Book review: ‘The Great Mistake’

Published 12:00 am Sunday, December 19, 2021

BOOK REVIEW

“The Great Mistake: A Novel” by Jonathan Lee. New York: Alfred A. Knopf, 2021. 294 pages, $26.95 (hardbound).

Andrew Haswell Green’s name is not well known in New York City today despite his involvement in many of the great achievements in the city in the 19th century. When he was murdered in 1903, the mayor put the flags at half-staff and reminded Americans that Green had a greater claim to being Central Park’s “chief creator than any other single man.”

Email newsletter signup

Green also deserved recognition for his service as the city’s comptroller and as president of the board of education, and also for helping create the Metropolitan Museum of Art, the Museum of Natural History, the New York Public Library and the consolidation of the city’s boroughs into one metropolis. For this last venture, Green was dubbed the Father of Greater New York, but many of his critics called this “the Great Mistake of 1898” because they saw it as robbing Brooklyn of its independence. Novelist Jonathan Lee uses “The Great Mistake” as the title for this book presumably because it also describes the apparently senseless murder of Green on Friday the 13th of 1903 in broad daylight in front of his Park Avenue home as he returned home for lunch. Green’s assassin had made some cryptic remarks accusing Green of having prevented him from getting in touch with a Miss Bessie Davis. The murder appears to have been a case of mistaken identity.

Authors of historical fiction have to determine how much historical fact to include and how much improvisation is necessary to bring a historical period and its characters to life for readers. Lee does an excellent job of doing this.

The author skillfully weaves back and forth from the murder to earlier chapters on Green’s childhood on a poor farm in Massachusetts and his relationship with Samuel J. Tilden, who was almost elected U.S. president in 1876, and to the investigation following Green’s murder. He also manages to highlight Green’s achievements listed above with interesting insights without spending too much time on them. For example, the author has Inspector McCluskey, who is trying to unearth the motivation for the murder, review minutes recording some of Green’s words spoken as the board of education president and when Green is sitting for his portrait the painter quizzes him about how Green had brought the art and natural history museums and the public library to fruition. McCluskey also interviews Miss Bessie Davis (one of several names), a prostitute who owned an expensive mansion and saw herself as Cleopatra and had servants fanning her as she plied her trade.

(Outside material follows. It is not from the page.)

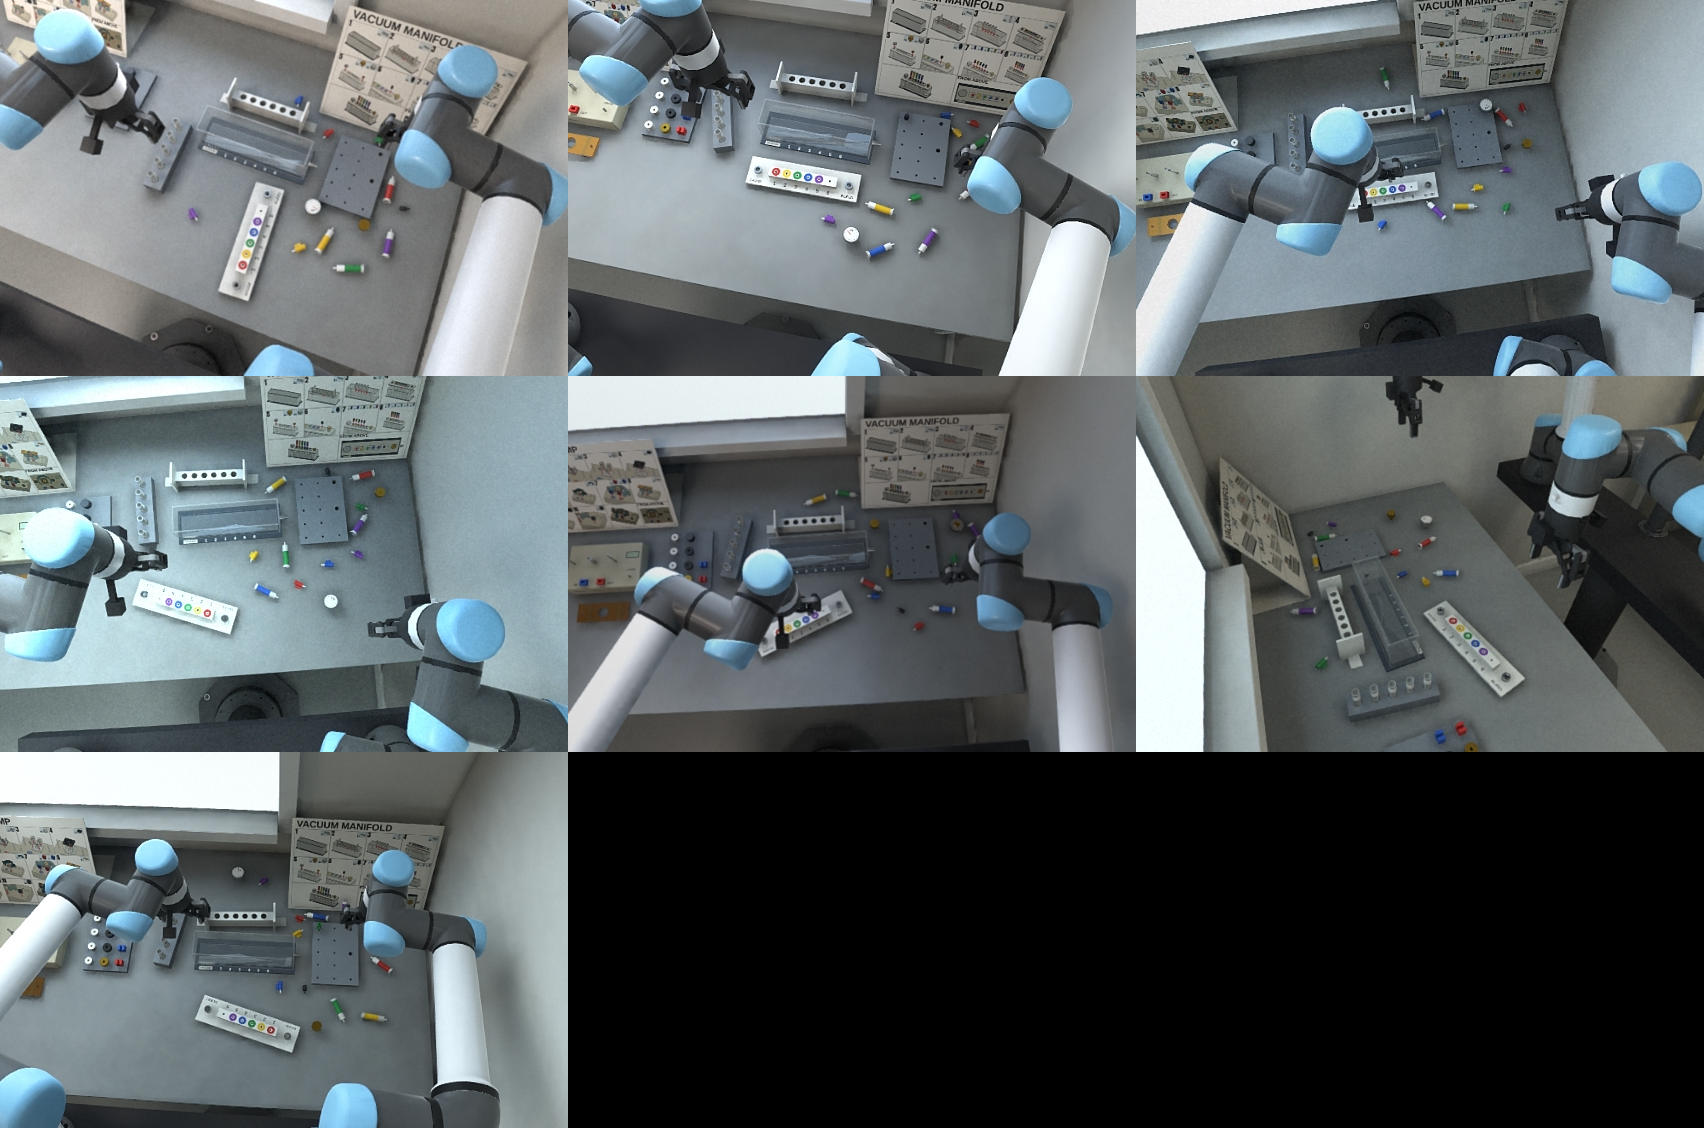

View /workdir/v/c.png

The chapters in “The Great Mistake” are named after the common names Green had insisted be given to the gates to Central Park. He called them after the professions of ordinary people, such as Mariners’ Gate, Merchants’ Gate, Warriors’ Gate and Woodman’s Gate. These may be very loosely connected to the chapter contents.

Green had risen from poverty to positions of major authority in the city and he often questioned if he deserved his good fortune and the assistance of Tilden. In his early years, Andrew muses: “To be a gentleman in New York one needed an education. To obtain an education in New York, one needed money. To obtain money in New York, one needed to be a gentleman. The city formed its circles.” Green certainly became an influential lawyer and succeeded in fostering the creation of several institutions that still make New York City great today.

Lee’s novel demonstrates a lot of research and skill in creating an excellent historical novel on this fascinating public figure. This novel provides excellent insight into life in 19th century New York City and into some fascinating characters. I found the book hard to put down and recommend it very highly.

– Reviewed by Richard Weigel, Western Kentucky University History Department.